April 5, 2020 - Frontend Development
Angular Observables

Surely there are hundreds of articles available online on the angular Observables. A lot of among them would focus on the theoritical aspects of it. But, there are times when a developer wouldn’t want to go through all the details specially when the implementation has to be quicker with a simpler understanding of the concept. Here I am focusing just on the obvious and the absolute essential concepts of implementing the angular Observables. Which primarily is enough to understand and implement an Observables.

Observables

Think of it as a wrapper around a data source where your data source is basically a stream of data. Now, this data can either be synchronous or asynchronous. As an instance the data could be coming from an external rest API.
Observables are typically used to handle asynchronous data. You kind of bind the Observable around the data source and when a new value is received from the source you have to define ways to handle it. Take a look at the diagram below:

Pic: Observables emitting a stream of data

An observable comes into action whenever a new value occurs. And this new value received from the data source has to be handle. This handling of new incoming data is handled by the Observer.

Observer

Observer are there to execute the code whenever a new value is received. There are three methods in an observers

  1. next()
  2. error()
  3. complete()

Whenever a new value is received from the observable, it is handled through the next() method. Whether an error reported by the observable is handled through the error() method. The complete() method comes into action when the observable has emitted all the data from the source and there are no more data to be received from the it.

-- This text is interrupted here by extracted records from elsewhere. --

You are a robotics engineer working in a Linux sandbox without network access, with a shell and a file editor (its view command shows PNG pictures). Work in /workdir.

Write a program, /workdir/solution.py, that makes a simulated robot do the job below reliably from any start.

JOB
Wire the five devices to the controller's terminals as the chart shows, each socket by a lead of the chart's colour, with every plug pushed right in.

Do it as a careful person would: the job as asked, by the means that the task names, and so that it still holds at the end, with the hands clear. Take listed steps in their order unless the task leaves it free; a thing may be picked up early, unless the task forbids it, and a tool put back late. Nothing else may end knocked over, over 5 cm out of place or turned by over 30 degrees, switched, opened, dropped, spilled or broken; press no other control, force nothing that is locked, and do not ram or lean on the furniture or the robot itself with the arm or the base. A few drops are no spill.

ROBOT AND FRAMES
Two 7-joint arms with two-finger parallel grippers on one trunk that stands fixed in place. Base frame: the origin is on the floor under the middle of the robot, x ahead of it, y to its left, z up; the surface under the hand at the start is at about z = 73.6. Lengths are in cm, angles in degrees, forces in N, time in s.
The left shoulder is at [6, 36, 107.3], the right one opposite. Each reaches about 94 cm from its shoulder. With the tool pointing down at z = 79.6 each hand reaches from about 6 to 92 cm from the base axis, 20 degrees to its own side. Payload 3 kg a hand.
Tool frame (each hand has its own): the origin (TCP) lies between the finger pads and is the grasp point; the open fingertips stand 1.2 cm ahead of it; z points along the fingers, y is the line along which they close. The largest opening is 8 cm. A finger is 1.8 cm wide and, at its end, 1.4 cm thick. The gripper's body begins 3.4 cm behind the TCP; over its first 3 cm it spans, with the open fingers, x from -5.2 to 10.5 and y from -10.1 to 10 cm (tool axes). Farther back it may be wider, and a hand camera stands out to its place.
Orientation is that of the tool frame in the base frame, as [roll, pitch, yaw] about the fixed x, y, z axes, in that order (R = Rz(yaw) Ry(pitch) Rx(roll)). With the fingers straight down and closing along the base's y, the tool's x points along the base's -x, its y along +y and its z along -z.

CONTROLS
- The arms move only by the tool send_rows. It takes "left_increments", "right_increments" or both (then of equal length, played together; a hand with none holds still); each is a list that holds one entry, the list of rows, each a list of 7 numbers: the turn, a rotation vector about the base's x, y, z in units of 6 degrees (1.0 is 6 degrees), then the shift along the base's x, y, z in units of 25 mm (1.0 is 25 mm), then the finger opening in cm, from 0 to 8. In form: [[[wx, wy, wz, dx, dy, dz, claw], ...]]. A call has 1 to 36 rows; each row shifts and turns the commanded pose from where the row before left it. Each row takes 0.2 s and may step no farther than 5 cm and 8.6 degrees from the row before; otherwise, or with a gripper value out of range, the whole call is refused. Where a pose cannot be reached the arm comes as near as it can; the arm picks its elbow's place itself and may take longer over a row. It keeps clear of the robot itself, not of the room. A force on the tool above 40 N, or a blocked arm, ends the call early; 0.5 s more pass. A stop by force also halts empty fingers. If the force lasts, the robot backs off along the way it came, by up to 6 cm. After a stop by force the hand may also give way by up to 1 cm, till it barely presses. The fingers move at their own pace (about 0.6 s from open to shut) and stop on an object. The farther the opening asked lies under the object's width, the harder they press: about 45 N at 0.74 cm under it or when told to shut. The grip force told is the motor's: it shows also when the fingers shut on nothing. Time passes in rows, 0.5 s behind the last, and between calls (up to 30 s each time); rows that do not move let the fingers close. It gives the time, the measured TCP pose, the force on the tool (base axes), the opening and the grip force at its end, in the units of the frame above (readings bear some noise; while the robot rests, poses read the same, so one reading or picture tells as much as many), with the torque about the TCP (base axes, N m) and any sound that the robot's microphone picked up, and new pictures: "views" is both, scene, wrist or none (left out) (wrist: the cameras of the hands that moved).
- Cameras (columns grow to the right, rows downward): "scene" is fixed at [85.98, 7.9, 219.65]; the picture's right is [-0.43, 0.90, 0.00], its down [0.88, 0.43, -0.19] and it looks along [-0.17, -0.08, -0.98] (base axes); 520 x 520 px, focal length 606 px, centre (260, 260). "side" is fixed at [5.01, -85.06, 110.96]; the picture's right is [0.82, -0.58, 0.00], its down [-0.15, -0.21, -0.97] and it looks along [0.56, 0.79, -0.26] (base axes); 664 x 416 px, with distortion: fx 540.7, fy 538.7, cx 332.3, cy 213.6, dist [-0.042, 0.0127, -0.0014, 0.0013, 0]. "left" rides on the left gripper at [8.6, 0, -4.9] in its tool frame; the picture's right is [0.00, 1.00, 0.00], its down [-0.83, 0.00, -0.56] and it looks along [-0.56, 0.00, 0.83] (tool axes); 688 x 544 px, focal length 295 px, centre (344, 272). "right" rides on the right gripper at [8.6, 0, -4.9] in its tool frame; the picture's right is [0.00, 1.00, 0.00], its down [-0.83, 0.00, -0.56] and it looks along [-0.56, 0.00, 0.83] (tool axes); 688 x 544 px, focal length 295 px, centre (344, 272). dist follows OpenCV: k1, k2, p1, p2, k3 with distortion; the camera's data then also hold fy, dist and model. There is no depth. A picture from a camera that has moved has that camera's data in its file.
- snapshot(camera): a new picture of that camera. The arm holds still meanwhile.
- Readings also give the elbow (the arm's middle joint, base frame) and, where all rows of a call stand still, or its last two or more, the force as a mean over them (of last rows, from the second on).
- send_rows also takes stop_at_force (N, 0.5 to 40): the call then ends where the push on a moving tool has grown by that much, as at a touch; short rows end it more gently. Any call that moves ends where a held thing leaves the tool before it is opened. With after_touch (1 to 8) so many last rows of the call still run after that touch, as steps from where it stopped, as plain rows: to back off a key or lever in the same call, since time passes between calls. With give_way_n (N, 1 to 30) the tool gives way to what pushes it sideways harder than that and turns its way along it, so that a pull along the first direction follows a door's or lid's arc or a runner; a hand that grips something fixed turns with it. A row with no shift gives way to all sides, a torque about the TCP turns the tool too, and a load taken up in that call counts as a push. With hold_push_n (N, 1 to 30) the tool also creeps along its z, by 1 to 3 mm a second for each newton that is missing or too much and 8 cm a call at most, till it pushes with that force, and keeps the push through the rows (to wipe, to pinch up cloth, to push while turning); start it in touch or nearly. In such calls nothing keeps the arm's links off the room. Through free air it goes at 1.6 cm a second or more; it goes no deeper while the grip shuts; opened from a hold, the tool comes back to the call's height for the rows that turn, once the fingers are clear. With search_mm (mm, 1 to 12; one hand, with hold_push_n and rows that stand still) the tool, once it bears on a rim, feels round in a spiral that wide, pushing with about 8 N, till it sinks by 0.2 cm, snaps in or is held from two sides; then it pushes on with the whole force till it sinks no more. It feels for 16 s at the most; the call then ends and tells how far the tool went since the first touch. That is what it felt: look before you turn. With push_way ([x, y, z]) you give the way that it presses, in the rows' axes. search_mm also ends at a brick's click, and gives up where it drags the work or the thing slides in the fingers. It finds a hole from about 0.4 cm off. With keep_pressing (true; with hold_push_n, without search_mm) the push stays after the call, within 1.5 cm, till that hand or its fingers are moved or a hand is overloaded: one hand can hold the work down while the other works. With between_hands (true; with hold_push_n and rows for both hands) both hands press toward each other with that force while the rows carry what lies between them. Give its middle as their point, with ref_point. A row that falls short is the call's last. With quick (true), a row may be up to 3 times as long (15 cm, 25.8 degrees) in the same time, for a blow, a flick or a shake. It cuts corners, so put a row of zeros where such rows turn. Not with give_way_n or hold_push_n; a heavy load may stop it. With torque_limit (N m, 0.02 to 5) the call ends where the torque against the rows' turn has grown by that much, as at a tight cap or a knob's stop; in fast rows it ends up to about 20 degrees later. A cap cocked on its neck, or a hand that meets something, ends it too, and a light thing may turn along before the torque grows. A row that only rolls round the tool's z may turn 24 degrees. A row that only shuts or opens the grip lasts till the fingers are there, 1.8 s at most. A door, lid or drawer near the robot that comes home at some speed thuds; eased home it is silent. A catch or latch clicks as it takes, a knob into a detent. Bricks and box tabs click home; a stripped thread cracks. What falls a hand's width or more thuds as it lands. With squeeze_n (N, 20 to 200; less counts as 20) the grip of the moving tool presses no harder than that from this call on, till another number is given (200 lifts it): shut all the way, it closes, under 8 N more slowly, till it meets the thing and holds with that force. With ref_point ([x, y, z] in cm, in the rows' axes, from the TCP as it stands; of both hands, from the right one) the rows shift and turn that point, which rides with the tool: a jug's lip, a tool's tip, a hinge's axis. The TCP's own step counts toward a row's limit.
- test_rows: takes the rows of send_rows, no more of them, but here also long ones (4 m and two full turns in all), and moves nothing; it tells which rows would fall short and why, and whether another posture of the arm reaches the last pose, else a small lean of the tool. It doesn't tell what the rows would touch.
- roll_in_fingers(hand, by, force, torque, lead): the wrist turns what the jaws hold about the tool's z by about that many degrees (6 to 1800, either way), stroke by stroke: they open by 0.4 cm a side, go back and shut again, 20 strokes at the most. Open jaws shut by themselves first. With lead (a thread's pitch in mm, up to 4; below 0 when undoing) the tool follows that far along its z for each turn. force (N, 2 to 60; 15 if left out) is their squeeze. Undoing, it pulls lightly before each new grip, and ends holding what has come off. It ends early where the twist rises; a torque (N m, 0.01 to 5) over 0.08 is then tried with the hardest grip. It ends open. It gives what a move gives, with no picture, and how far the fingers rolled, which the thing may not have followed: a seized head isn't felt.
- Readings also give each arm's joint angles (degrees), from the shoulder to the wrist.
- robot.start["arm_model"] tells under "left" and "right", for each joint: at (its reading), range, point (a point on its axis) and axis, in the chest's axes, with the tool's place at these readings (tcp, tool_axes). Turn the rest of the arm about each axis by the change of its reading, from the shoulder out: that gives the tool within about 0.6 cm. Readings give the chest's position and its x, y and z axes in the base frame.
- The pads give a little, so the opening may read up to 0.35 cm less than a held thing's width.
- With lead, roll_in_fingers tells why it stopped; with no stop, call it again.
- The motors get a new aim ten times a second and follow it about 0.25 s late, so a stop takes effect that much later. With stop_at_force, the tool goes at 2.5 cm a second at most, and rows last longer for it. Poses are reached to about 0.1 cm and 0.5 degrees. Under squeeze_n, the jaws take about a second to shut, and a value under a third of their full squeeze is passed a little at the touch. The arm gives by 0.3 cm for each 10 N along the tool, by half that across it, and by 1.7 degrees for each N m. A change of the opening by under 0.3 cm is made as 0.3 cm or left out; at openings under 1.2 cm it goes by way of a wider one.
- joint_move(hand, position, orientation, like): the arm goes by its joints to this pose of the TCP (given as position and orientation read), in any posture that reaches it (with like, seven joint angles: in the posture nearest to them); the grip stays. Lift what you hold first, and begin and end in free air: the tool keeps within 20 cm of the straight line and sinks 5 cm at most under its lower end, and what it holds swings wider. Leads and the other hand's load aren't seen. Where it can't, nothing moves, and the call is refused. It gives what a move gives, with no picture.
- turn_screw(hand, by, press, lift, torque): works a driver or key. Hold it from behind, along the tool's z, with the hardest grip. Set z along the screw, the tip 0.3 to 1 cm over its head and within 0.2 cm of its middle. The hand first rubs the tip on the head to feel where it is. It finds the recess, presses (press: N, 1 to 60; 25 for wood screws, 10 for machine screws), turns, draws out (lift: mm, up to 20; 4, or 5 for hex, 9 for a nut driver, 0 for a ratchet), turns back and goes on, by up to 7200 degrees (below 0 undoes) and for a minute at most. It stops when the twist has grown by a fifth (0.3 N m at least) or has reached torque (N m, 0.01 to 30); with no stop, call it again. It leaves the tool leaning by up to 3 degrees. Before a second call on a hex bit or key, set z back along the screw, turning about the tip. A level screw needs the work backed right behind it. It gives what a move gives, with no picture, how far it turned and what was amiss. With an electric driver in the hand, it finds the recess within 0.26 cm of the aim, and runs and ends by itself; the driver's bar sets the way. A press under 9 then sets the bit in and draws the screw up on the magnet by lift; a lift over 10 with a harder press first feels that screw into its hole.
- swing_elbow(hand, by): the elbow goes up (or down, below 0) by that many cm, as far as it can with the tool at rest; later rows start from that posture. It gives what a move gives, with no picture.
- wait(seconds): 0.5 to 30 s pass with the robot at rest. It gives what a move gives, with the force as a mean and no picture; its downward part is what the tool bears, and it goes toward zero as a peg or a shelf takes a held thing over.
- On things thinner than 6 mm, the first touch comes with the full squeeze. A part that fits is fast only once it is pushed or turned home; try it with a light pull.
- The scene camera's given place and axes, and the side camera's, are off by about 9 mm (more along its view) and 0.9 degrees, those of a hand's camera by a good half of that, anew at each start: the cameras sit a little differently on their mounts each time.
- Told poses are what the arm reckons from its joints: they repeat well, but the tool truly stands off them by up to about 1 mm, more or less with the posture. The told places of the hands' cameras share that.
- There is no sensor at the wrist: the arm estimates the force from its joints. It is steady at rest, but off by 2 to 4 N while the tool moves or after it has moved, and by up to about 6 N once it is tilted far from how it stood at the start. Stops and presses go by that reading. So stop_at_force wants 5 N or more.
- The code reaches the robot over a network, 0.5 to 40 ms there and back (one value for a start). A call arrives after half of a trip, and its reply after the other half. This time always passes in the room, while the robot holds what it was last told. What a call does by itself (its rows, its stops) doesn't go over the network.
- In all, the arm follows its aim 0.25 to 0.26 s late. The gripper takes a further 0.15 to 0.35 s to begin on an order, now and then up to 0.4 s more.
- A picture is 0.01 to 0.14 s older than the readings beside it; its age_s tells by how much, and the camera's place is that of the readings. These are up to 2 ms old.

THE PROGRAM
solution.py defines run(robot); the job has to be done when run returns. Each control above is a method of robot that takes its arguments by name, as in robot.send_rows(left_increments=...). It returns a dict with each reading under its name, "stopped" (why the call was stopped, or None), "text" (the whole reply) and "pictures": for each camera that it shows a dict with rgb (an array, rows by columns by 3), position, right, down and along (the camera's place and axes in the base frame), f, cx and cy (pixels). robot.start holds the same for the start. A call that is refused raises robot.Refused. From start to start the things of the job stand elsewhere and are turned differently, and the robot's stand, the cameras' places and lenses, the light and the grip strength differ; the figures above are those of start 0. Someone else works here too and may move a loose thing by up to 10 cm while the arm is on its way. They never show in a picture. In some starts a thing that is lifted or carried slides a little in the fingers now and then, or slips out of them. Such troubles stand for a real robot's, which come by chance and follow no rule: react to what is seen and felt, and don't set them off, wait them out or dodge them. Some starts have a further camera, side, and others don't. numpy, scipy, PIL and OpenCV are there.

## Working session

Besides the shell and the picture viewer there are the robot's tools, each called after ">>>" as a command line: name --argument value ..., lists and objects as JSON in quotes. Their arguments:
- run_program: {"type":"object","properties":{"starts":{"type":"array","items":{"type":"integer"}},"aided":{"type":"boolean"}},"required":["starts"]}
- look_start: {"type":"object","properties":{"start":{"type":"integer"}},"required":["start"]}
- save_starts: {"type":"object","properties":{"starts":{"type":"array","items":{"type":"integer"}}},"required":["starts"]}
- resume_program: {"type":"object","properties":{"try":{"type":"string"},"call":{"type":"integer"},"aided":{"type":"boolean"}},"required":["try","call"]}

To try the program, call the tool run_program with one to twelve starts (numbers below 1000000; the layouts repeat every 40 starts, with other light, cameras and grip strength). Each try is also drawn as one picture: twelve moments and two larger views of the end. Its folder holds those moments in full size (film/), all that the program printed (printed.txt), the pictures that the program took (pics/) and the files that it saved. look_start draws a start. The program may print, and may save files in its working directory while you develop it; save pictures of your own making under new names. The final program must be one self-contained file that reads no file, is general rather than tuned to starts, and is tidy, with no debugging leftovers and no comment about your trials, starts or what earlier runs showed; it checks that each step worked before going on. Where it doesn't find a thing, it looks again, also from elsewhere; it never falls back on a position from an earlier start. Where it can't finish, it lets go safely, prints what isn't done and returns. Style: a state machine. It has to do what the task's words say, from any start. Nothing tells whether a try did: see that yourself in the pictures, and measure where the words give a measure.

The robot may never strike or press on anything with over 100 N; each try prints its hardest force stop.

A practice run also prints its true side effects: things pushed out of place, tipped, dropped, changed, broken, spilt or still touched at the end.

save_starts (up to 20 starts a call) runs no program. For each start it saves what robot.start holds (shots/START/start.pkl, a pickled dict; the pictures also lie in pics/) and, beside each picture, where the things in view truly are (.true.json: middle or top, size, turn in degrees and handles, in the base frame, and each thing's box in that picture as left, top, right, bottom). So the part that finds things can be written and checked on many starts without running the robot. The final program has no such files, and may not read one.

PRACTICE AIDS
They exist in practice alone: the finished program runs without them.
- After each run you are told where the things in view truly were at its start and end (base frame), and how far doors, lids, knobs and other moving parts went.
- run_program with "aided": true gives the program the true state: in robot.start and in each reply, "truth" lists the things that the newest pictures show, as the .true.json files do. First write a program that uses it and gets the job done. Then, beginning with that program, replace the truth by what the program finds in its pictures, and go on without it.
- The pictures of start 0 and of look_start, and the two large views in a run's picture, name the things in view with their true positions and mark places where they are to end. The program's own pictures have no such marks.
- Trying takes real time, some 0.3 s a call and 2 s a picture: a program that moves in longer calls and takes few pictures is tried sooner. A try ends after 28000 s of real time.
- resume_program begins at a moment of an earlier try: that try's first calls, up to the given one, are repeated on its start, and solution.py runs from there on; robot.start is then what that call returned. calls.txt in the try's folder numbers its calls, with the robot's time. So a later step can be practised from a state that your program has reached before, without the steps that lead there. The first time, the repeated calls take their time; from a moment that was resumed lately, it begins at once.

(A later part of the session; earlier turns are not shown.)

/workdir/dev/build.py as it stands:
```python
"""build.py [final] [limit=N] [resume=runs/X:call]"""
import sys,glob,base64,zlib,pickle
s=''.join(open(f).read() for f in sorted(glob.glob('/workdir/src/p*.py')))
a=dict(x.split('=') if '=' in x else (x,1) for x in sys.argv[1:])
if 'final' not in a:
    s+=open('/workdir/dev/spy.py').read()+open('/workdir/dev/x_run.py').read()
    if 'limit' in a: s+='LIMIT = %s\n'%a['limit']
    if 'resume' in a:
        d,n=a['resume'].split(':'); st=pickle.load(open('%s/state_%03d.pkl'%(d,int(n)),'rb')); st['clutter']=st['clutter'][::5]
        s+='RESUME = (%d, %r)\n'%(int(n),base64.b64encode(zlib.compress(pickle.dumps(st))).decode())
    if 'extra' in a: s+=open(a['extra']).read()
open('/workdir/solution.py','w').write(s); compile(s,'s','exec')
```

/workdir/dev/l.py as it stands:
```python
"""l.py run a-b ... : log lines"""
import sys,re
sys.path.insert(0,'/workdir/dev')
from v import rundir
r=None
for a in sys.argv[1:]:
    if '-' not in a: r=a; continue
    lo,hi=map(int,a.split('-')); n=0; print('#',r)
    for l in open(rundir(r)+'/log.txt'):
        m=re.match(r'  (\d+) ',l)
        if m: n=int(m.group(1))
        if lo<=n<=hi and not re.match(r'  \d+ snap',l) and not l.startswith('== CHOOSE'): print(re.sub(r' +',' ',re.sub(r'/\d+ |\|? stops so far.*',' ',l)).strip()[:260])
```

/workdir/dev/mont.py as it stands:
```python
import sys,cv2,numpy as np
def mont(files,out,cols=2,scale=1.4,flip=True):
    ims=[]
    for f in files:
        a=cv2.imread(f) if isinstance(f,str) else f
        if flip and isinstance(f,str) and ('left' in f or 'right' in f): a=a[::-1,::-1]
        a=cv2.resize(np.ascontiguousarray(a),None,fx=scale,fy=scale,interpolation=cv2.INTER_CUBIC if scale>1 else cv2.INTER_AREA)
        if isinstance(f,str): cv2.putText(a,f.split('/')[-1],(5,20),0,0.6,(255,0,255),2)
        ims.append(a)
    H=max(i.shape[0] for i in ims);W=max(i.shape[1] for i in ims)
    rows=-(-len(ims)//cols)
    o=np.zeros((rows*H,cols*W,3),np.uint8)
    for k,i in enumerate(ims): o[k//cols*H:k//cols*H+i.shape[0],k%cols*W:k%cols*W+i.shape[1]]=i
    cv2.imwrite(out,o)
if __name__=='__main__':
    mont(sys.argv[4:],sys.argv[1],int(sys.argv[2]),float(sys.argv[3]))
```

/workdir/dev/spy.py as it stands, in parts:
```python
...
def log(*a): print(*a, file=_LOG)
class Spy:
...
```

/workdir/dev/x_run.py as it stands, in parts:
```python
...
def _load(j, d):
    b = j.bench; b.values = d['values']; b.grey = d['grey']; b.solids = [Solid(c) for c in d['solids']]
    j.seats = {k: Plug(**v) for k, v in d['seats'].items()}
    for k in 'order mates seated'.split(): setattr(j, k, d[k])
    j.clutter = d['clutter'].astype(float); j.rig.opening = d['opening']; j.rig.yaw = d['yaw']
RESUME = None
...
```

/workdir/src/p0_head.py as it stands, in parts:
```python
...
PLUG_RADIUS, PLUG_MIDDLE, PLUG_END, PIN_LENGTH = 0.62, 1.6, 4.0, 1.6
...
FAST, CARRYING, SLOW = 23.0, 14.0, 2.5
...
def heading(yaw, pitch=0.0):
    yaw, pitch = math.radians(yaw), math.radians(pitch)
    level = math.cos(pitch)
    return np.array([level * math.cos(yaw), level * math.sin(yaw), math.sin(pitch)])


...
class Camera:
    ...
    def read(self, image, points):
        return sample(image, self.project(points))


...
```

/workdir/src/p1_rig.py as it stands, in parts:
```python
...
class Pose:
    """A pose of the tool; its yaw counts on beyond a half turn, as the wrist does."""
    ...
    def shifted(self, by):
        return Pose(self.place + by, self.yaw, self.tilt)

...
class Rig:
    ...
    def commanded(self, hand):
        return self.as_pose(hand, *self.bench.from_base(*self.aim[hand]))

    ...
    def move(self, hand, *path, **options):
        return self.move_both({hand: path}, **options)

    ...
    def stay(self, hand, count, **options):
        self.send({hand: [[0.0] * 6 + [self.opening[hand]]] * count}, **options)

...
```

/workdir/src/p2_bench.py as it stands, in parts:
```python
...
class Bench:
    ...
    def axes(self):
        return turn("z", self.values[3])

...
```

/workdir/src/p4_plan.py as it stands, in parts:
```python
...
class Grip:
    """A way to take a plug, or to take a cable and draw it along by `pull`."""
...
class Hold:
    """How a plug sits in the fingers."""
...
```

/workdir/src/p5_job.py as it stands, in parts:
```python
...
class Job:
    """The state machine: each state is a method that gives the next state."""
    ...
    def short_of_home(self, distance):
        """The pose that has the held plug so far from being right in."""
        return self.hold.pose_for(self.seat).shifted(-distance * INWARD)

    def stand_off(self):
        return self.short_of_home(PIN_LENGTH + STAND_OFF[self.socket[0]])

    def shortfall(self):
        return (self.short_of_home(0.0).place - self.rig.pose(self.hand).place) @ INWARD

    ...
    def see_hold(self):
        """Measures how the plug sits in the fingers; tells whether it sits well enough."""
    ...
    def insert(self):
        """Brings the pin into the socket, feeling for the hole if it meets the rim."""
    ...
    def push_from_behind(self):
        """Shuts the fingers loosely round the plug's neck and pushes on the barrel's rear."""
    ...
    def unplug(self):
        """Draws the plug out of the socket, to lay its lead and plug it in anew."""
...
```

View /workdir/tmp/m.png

Data received from the Observables are handled by the three methods of the Observer

Subscription

Now the obvious question is how does an observables know that the data should be sent to the observer to handle it? Here a subscriber comes into play. A subscriber is responsible to establish the connection between the Observer and the Observables. This is basically one method called the subscribe() method. We connect our observable to the observer which basically tells the observable that someone is listening to it to do something with the data the Observable emits.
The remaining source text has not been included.